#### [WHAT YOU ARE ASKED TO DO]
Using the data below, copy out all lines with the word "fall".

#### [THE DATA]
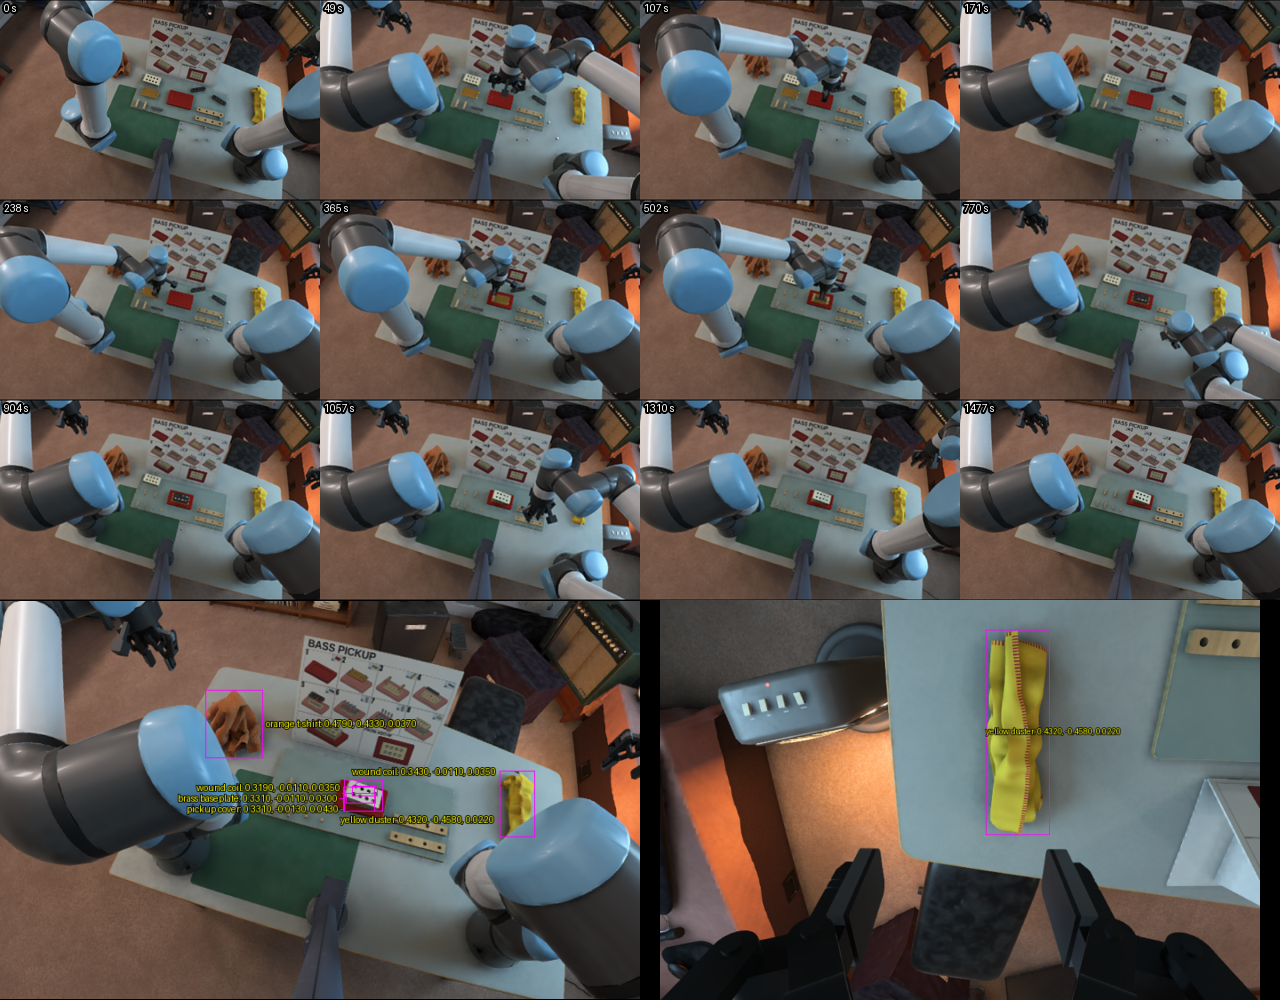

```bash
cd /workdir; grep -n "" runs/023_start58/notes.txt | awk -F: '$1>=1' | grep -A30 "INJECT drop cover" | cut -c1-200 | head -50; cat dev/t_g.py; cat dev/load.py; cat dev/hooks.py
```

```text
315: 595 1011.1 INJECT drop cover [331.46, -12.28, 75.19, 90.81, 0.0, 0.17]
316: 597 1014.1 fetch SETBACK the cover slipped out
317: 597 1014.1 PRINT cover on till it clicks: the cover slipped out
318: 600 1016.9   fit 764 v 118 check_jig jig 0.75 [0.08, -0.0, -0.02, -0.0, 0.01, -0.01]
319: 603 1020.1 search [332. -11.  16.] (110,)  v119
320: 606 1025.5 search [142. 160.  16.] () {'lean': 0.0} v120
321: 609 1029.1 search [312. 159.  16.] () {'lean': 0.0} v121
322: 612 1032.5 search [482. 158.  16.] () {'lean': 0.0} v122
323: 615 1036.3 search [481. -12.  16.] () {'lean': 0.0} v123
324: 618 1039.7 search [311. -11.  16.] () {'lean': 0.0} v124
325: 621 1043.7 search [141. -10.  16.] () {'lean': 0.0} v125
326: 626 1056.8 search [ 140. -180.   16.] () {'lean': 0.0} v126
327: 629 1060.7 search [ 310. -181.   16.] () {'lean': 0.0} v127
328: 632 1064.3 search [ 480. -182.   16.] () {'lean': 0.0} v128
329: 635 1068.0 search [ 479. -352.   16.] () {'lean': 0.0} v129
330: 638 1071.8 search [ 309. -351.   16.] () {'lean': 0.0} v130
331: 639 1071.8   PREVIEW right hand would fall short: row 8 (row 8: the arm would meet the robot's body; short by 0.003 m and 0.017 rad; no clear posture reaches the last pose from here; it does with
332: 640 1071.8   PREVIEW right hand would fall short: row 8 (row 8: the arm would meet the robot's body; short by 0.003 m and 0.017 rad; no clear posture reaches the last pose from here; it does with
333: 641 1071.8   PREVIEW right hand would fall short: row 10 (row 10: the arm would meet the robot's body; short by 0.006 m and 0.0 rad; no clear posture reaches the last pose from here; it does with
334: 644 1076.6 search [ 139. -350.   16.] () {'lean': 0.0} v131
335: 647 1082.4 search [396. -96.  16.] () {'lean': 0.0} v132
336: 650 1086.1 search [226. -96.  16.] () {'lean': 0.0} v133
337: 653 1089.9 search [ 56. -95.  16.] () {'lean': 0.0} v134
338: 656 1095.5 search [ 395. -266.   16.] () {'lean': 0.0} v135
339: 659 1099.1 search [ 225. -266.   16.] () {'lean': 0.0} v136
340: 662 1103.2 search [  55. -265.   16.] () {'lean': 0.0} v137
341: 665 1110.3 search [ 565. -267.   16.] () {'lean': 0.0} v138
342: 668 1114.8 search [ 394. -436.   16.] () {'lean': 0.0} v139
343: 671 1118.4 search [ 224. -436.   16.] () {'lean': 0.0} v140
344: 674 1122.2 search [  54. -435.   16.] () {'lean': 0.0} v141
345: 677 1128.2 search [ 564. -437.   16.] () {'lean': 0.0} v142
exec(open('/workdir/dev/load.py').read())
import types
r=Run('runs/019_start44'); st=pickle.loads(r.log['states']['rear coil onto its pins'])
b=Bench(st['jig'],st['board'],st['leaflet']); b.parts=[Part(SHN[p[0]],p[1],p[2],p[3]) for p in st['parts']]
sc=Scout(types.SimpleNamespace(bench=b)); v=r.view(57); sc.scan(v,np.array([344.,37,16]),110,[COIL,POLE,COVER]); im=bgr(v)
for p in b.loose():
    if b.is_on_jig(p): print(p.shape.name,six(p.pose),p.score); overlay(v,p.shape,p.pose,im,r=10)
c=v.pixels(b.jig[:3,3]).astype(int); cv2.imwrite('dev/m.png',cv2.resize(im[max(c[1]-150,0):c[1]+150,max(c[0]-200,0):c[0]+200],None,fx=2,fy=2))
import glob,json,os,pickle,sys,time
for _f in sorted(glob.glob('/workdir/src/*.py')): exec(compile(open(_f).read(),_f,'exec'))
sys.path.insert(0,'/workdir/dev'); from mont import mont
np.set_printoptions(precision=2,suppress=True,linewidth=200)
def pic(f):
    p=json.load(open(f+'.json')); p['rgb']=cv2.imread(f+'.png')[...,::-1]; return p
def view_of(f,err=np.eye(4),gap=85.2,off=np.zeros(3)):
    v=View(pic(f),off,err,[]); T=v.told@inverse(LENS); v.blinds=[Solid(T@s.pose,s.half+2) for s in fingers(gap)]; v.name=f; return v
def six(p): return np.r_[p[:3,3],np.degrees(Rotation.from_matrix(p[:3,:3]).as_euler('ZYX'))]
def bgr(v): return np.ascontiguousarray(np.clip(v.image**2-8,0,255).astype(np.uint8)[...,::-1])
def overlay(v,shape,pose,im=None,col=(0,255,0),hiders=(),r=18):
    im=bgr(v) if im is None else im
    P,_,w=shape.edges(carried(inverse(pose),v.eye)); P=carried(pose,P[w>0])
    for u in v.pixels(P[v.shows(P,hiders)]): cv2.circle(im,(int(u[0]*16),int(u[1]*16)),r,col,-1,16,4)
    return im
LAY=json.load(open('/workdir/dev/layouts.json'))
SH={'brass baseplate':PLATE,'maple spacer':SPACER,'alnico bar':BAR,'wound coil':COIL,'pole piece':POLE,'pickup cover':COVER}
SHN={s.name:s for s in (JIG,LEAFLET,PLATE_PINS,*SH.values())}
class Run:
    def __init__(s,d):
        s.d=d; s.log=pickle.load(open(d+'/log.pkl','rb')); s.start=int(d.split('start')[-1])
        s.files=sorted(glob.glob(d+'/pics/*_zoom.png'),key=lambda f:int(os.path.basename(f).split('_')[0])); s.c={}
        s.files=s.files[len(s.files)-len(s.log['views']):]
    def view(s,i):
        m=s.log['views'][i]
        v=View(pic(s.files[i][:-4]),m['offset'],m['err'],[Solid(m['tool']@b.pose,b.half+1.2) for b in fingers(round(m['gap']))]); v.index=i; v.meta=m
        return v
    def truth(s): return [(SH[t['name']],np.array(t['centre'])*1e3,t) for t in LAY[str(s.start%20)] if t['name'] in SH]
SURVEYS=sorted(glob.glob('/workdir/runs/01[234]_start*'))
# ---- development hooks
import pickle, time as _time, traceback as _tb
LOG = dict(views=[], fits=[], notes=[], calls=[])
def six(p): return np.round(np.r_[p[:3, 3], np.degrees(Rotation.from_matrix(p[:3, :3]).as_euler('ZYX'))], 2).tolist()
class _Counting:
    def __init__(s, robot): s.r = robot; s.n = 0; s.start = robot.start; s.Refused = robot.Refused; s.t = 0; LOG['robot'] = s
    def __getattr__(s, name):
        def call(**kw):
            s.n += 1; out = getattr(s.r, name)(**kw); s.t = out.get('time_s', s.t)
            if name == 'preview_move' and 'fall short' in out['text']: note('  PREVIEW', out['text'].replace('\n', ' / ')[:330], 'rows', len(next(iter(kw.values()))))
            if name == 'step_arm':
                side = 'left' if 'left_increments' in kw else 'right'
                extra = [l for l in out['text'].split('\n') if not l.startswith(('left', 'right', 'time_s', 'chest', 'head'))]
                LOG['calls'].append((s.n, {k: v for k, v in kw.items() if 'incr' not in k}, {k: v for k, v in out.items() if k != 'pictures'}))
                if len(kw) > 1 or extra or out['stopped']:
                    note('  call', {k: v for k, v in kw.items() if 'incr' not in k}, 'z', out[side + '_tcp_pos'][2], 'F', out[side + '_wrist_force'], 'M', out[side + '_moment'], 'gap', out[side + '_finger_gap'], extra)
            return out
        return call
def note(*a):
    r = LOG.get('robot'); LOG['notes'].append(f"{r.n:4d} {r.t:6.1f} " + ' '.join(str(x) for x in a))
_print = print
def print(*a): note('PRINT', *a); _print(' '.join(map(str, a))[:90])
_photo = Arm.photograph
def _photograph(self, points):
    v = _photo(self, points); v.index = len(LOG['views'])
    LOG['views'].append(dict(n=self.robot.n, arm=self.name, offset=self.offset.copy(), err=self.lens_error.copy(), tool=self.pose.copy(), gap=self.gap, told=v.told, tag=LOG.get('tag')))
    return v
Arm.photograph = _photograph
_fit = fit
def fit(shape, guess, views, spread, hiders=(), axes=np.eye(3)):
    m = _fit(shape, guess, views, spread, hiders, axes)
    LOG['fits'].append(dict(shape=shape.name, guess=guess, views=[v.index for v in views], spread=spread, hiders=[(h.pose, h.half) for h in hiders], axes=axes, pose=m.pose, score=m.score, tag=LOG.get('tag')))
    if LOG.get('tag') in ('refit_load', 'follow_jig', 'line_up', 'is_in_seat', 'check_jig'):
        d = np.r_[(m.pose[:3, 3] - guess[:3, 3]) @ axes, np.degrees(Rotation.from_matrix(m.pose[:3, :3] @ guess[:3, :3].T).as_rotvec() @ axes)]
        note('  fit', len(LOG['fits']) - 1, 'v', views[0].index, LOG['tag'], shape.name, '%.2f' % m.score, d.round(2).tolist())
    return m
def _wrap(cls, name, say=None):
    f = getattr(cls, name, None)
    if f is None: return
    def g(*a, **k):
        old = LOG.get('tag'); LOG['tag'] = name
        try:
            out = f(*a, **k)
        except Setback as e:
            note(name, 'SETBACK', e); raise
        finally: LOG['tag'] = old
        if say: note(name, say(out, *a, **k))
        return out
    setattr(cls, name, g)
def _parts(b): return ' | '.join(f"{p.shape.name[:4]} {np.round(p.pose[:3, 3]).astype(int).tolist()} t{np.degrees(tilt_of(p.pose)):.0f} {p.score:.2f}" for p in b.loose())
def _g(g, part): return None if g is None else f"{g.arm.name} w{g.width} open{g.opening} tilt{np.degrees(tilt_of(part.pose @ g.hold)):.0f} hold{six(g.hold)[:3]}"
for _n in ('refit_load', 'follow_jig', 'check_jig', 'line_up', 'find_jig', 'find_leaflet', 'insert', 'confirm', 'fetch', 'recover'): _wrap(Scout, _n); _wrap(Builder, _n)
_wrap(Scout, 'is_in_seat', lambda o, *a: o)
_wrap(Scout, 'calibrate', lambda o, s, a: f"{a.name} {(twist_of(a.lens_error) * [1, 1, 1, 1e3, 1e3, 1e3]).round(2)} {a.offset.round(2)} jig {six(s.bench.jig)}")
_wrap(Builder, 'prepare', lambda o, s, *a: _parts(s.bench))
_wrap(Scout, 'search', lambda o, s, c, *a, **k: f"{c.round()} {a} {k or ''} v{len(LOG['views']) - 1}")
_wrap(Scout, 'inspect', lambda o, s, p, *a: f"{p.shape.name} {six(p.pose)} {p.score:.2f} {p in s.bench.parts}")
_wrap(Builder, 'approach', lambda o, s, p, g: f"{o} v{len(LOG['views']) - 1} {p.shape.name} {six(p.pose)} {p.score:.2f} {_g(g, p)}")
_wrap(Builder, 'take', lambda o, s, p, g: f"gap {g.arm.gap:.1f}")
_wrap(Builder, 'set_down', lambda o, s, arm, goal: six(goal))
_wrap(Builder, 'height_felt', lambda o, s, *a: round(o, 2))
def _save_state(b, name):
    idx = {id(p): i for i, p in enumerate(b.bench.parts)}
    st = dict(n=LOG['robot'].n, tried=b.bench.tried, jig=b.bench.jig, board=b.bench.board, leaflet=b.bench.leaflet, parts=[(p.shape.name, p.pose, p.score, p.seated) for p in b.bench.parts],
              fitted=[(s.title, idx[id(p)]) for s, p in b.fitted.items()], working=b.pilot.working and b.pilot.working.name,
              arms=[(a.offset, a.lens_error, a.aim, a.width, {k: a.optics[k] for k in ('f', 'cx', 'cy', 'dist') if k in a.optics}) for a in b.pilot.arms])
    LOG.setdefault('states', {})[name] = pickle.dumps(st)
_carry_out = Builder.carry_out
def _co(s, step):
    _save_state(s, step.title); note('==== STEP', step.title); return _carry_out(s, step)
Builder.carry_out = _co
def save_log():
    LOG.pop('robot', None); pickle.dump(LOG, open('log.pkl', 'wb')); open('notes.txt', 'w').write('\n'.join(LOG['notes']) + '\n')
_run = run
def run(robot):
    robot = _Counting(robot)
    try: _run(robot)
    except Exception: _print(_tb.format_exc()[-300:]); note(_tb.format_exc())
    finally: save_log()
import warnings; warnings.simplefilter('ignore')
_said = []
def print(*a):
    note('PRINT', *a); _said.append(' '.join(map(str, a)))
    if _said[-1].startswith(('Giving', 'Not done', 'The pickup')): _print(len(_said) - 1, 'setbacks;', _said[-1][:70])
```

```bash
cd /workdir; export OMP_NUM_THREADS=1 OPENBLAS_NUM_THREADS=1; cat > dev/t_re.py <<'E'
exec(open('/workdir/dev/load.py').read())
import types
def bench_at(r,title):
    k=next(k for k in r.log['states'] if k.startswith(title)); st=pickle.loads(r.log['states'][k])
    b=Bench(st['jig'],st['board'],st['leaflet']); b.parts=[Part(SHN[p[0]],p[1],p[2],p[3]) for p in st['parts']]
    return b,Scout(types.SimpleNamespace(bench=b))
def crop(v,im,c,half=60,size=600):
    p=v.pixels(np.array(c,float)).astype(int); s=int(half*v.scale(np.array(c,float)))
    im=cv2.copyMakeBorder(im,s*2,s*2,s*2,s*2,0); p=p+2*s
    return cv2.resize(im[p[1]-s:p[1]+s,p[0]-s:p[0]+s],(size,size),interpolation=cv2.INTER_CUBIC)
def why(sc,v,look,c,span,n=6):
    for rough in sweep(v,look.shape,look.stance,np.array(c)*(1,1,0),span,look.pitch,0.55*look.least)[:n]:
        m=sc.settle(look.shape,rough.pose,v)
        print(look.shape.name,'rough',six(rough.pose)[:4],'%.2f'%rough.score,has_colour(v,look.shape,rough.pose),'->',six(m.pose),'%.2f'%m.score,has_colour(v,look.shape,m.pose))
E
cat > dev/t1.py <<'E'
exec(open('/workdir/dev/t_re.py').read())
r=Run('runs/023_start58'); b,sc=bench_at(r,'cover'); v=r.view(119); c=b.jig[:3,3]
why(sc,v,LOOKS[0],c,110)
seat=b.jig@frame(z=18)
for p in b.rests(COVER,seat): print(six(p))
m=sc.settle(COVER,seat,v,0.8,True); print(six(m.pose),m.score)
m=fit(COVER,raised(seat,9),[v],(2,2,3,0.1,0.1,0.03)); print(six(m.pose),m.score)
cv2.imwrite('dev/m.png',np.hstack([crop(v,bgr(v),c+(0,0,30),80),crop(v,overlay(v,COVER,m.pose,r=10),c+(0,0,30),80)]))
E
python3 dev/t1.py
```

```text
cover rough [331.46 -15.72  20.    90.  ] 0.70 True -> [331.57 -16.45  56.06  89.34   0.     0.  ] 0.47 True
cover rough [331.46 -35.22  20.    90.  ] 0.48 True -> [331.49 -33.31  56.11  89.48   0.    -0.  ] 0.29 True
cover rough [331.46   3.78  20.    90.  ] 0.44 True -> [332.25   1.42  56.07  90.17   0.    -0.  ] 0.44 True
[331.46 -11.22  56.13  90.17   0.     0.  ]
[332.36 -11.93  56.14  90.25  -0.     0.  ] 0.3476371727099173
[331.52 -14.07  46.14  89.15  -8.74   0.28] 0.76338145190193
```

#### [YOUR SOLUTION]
331: 639 1071.8   PREVIEW right hand would fall short: row 8 (row 8: the arm would meet the robot's body; short by 0.003 m and 0.017 rad; no clear posture reaches the last pose from here; it does with
332: 640 1071.8   PREVIEW right hand would fall short: row 8 (row 8: the arm would meet the robot's body; short by 0.003 m and 0.017 rad; no clear posture reaches the last pose from here; it does with
333: 641 1071.8   PREVIEW right hand would fall short: row 10 (row 10: the arm would meet the robot's body; short by 0.006 m and 0.0 rad; no clear posture reaches the last pose from here; it does with
            if name == 'preview_move' and 'fall short' in out['text']: note('  PREVIEW', out['text'].replace('\n', ' / ')[:330], 'rows', len(next(iter(kw.values()))))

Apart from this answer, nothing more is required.